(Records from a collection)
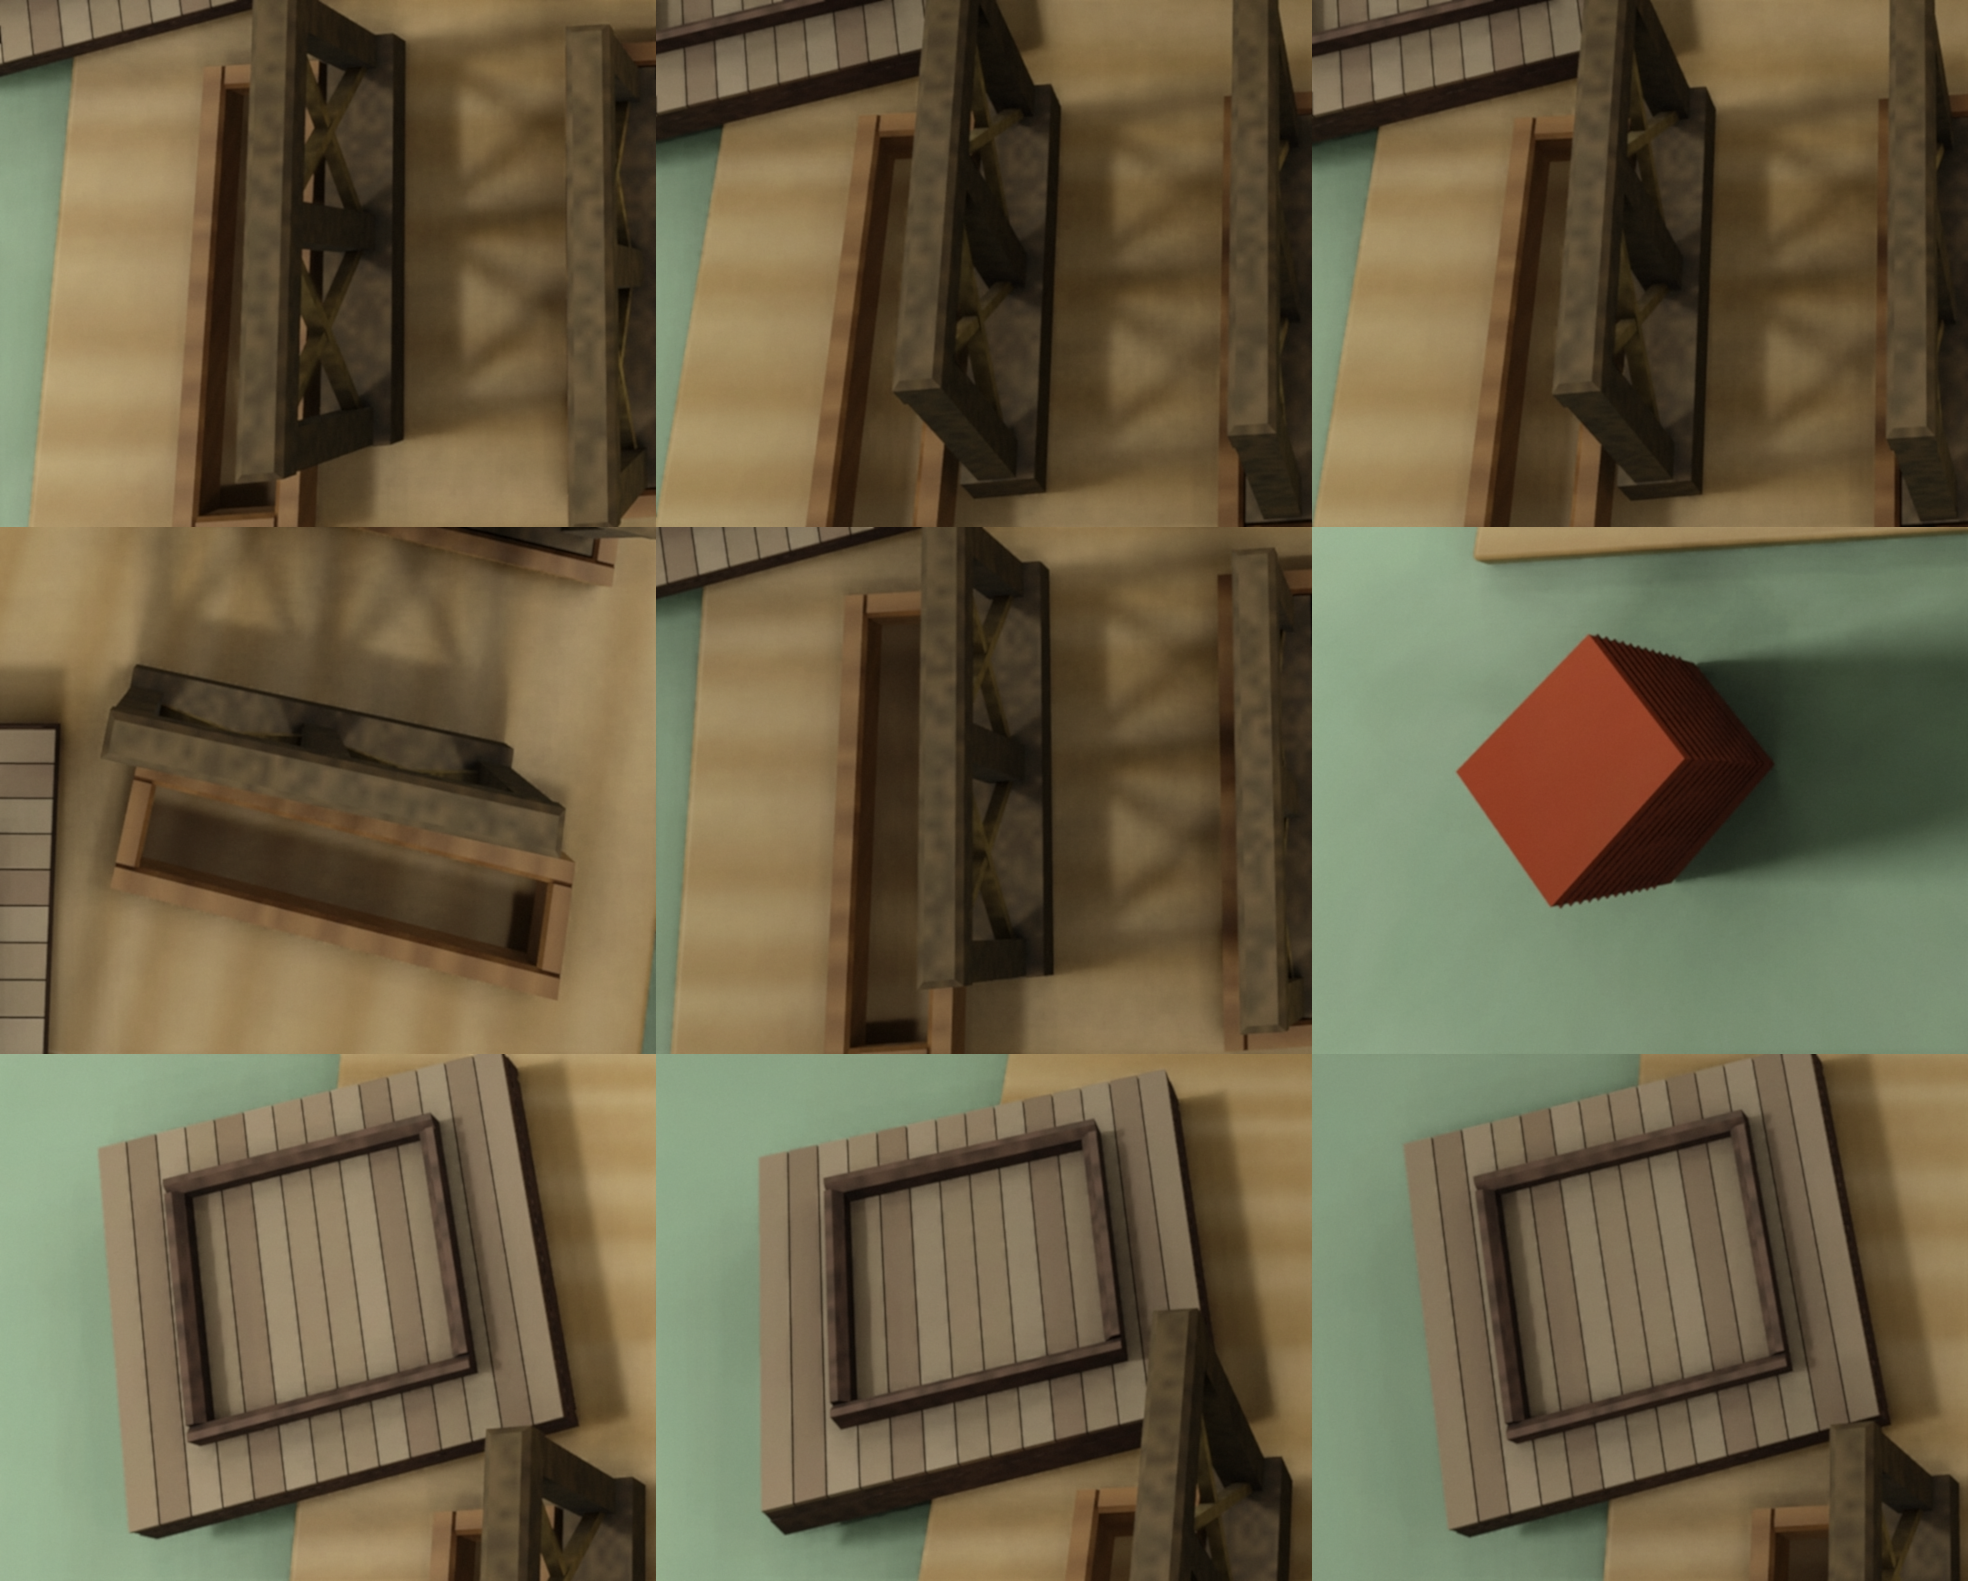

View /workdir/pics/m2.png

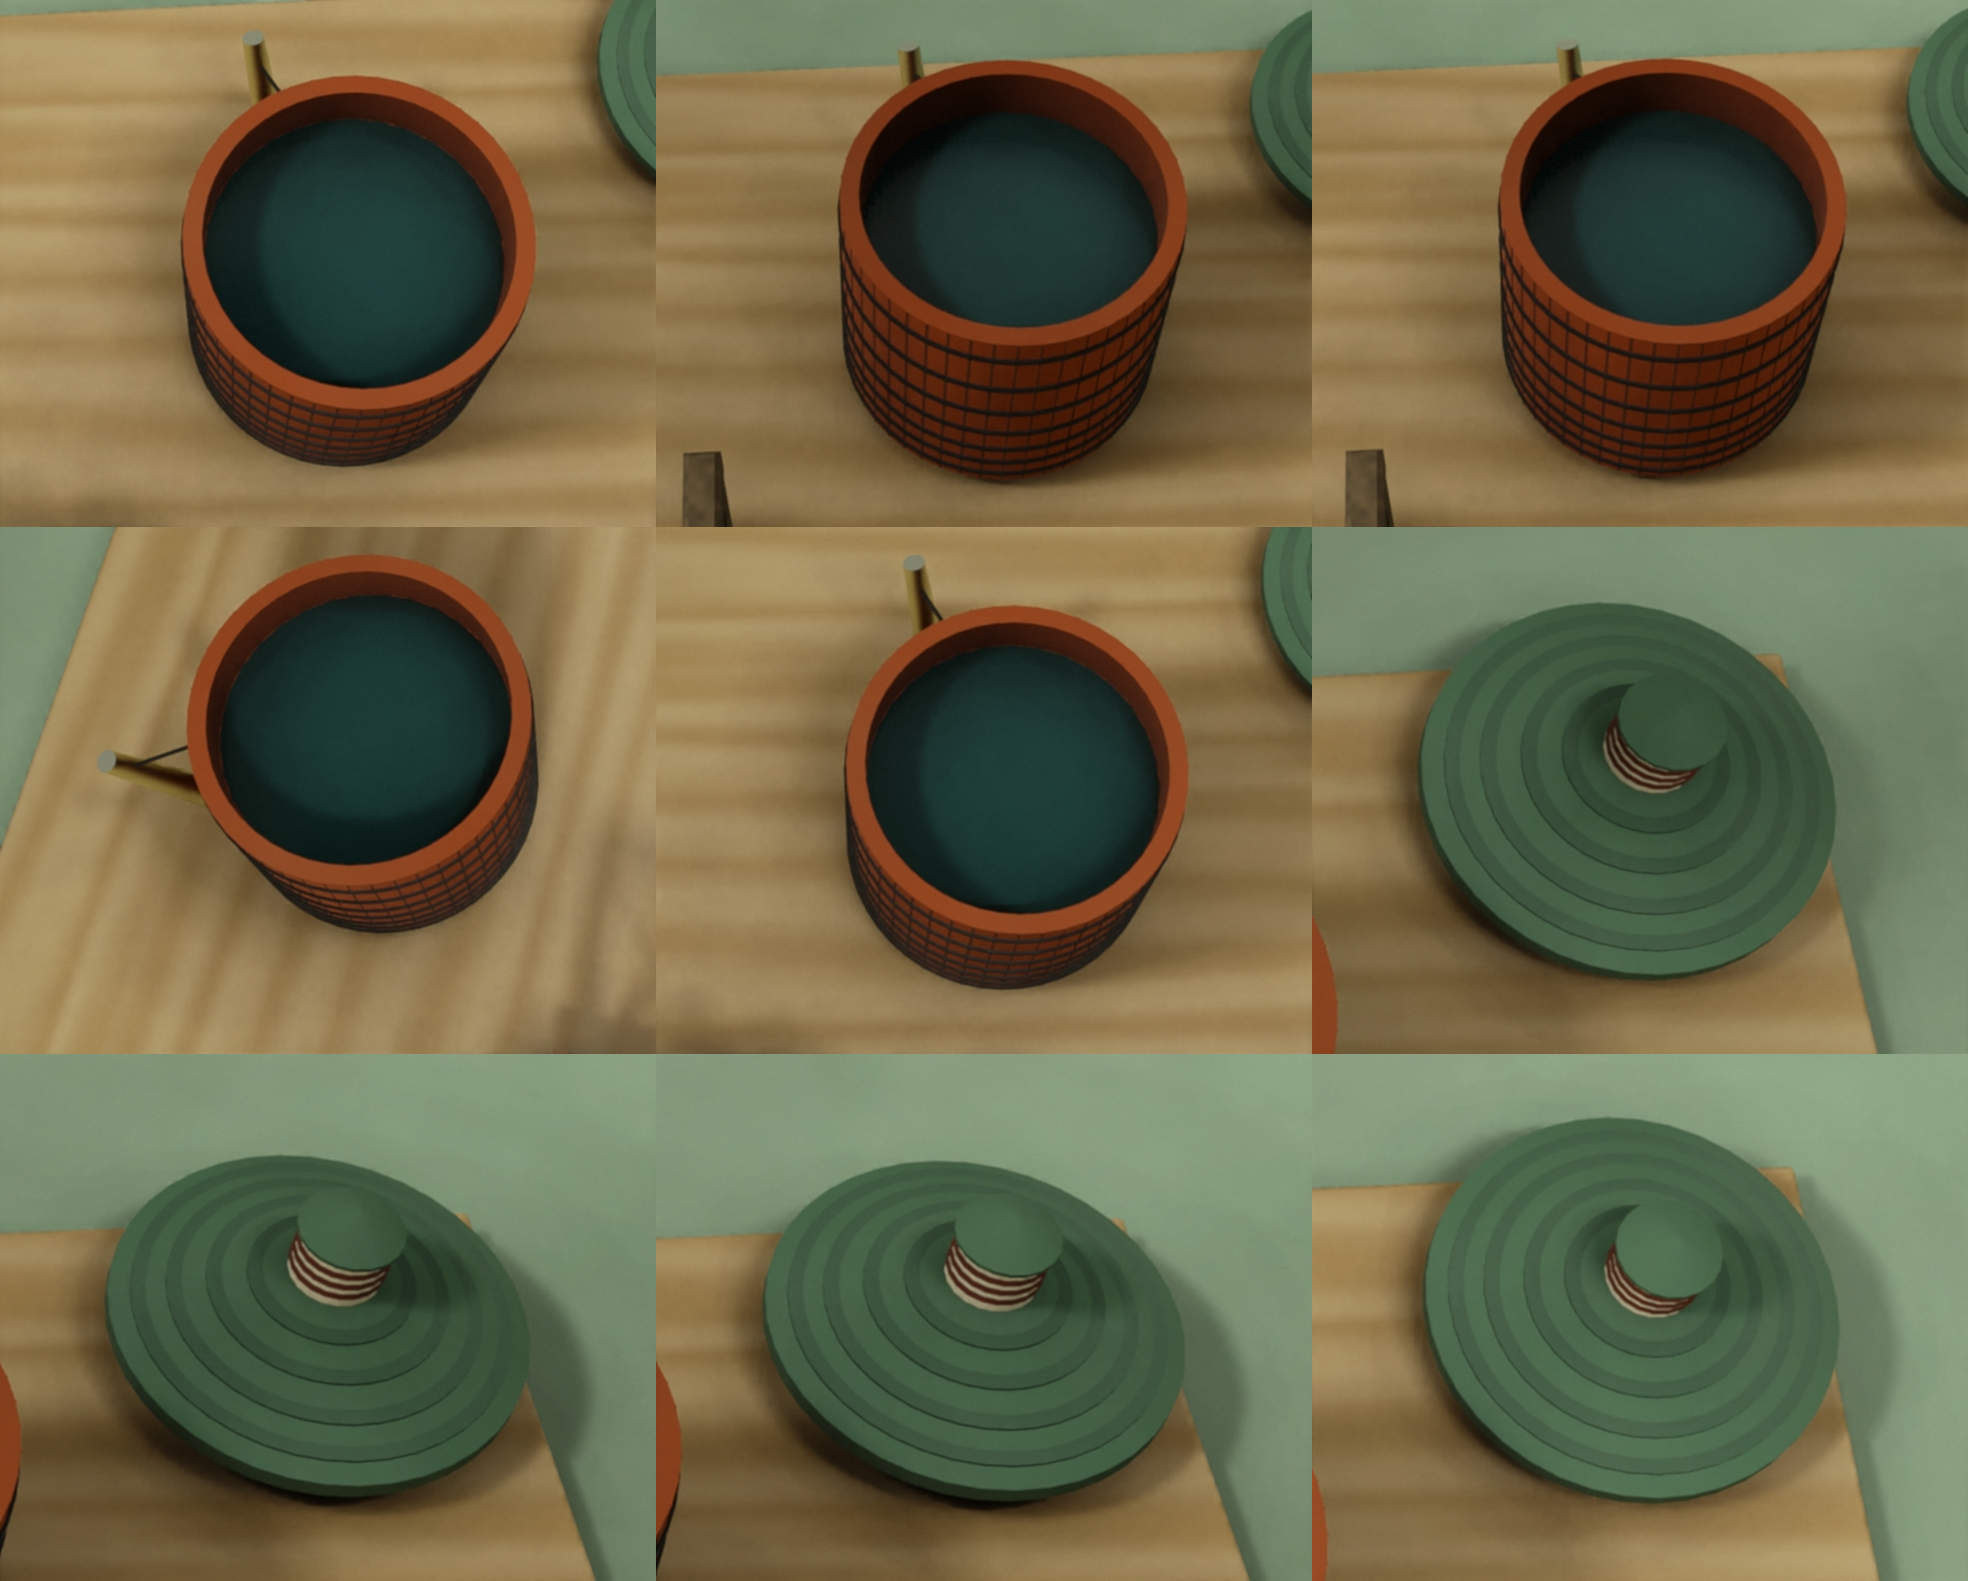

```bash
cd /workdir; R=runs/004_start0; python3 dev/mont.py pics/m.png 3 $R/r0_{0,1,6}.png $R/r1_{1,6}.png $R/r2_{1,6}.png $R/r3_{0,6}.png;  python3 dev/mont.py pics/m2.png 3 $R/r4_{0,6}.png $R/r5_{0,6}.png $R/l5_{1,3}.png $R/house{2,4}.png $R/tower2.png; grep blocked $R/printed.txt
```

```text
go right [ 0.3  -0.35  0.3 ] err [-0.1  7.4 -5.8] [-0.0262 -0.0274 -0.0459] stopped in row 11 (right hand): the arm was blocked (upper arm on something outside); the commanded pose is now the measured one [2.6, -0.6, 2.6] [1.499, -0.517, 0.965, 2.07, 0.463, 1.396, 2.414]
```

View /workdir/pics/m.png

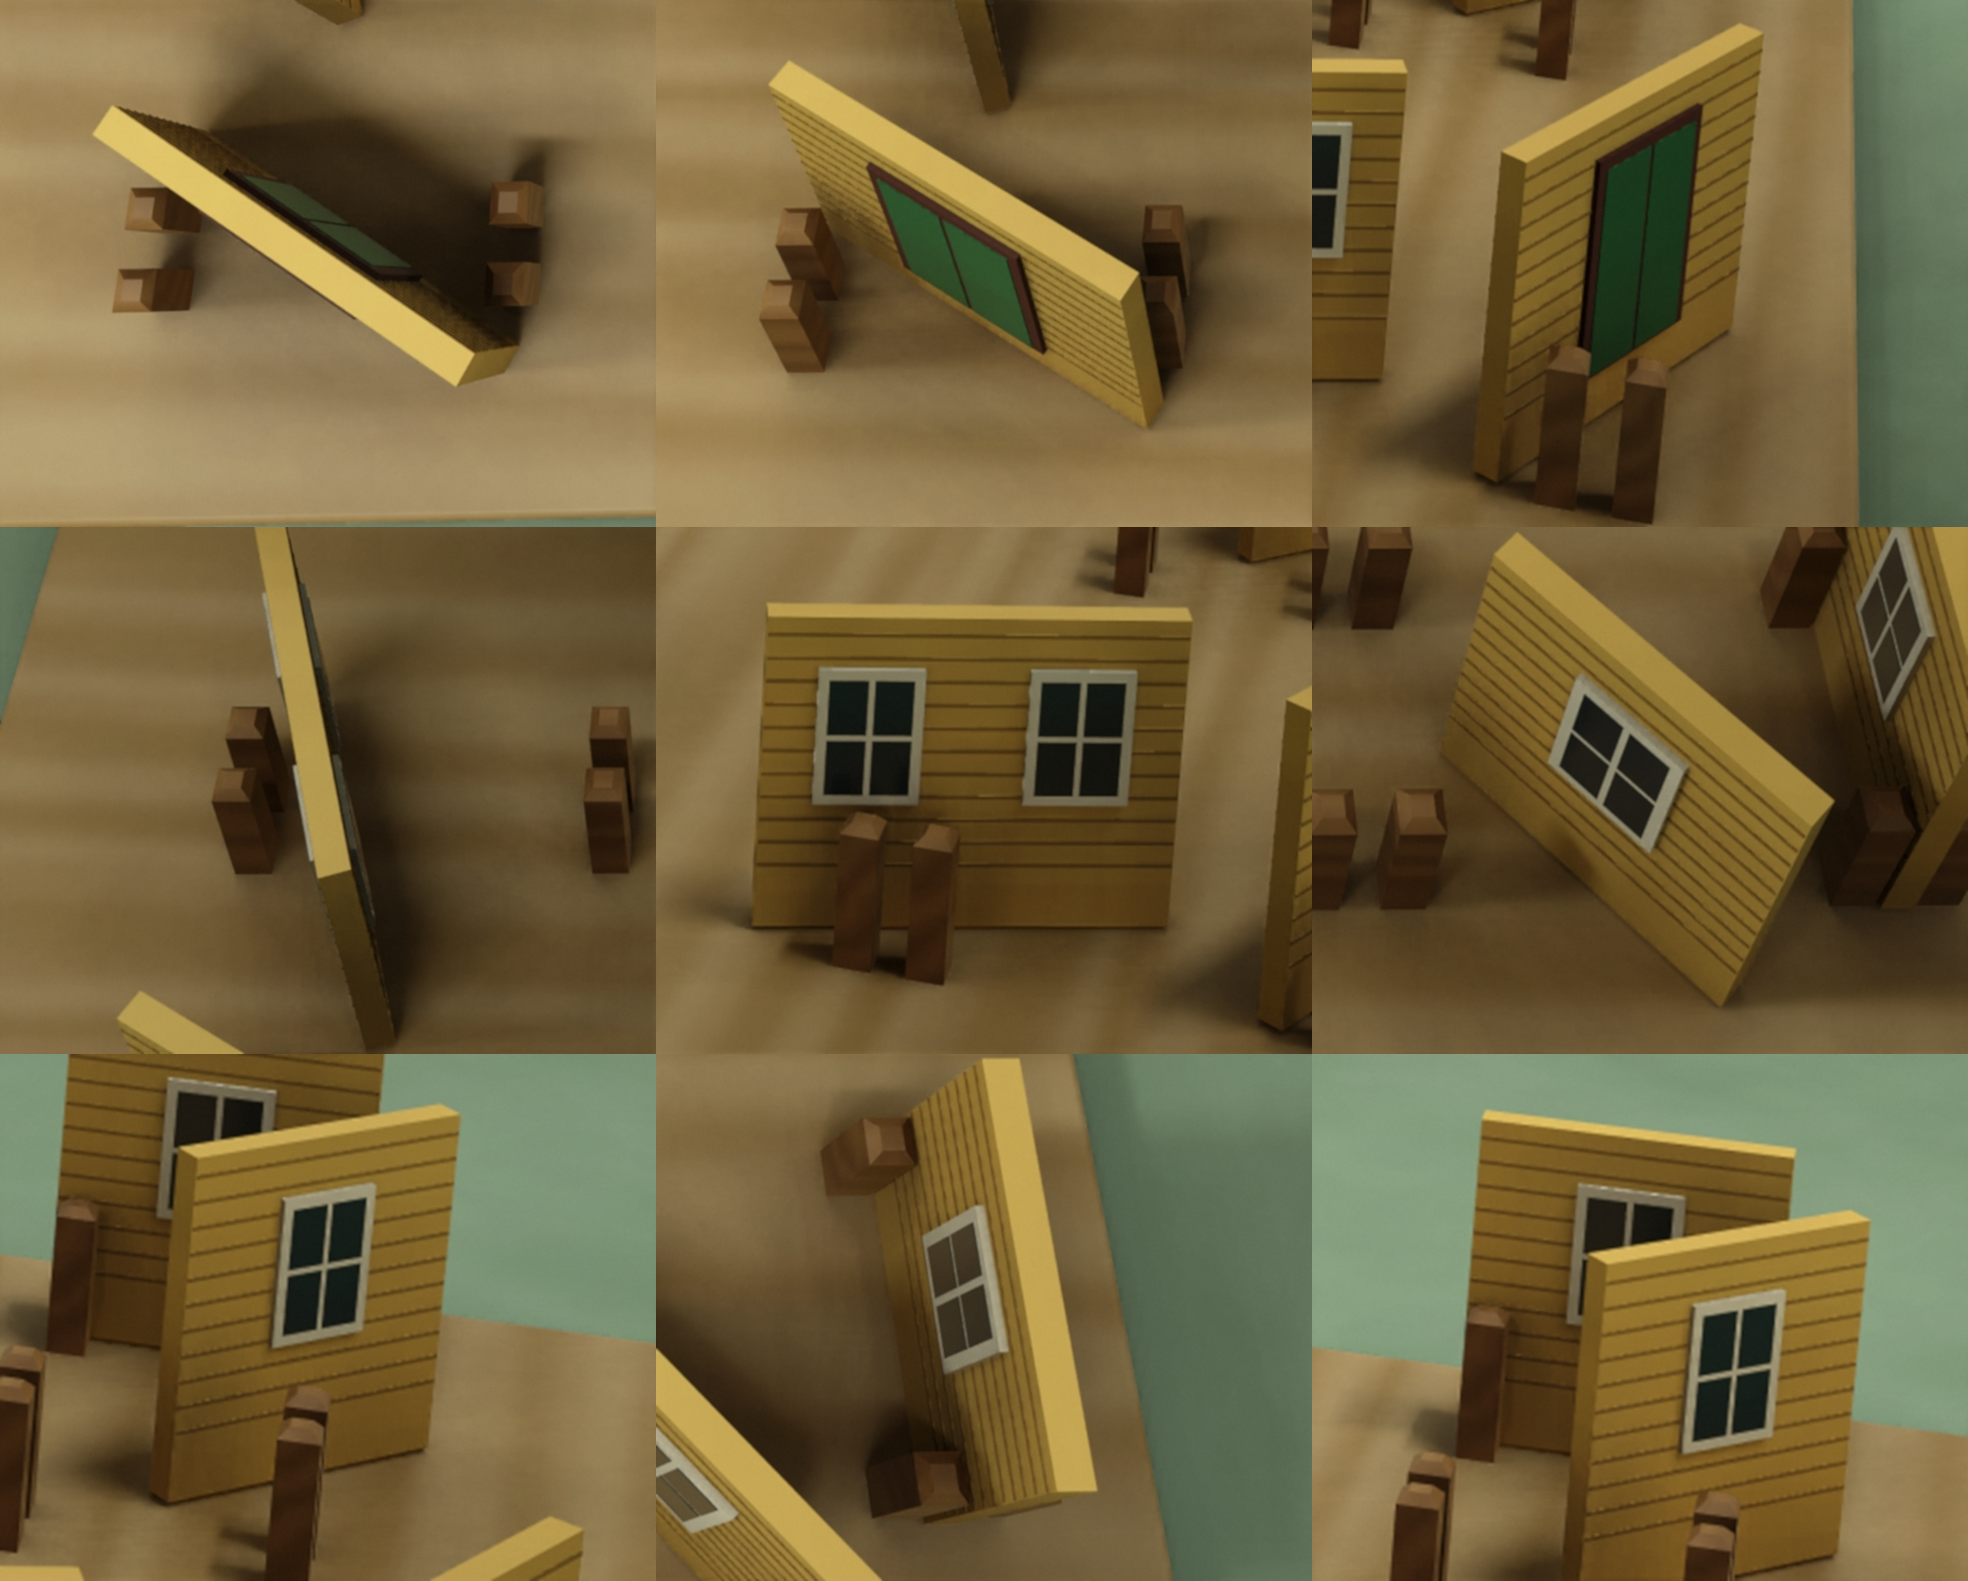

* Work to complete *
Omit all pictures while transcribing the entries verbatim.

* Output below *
View /workdir/pics/m2.png


```bash
cd /workdir; R=runs/004_start0; python3 dev/mont.py pics/m.png 3 $R/r0_{0,1,6}.png $R/r1_{1,6}.png $R/r2_{1,6}.png $R/r3_{0,6}.png;  python3 dev/mont.py pics/m2.png 3 $R/r4_{0,6}.png $R/r5_{0,6}.png $R/l5_{1,3}.png $R/house{2,4}.png $R/tower2.png; grep blocked $R/printed.txt
```

```text
go right [ 0.3  -0.35  0.3 ] err [-0.1  7.4 -5.8] [-0.0262 -0.0274 -0.0459] stopped in row 11 (right hand): the arm was blocked (upper arm on something outside); the commanded pose is now the measured one [2.6, -0.6, 2.6] [1.499, -0.517, 0.965, 2.07, 0.463, 1.396, 2.414]
```

View /workdir/pics/m.png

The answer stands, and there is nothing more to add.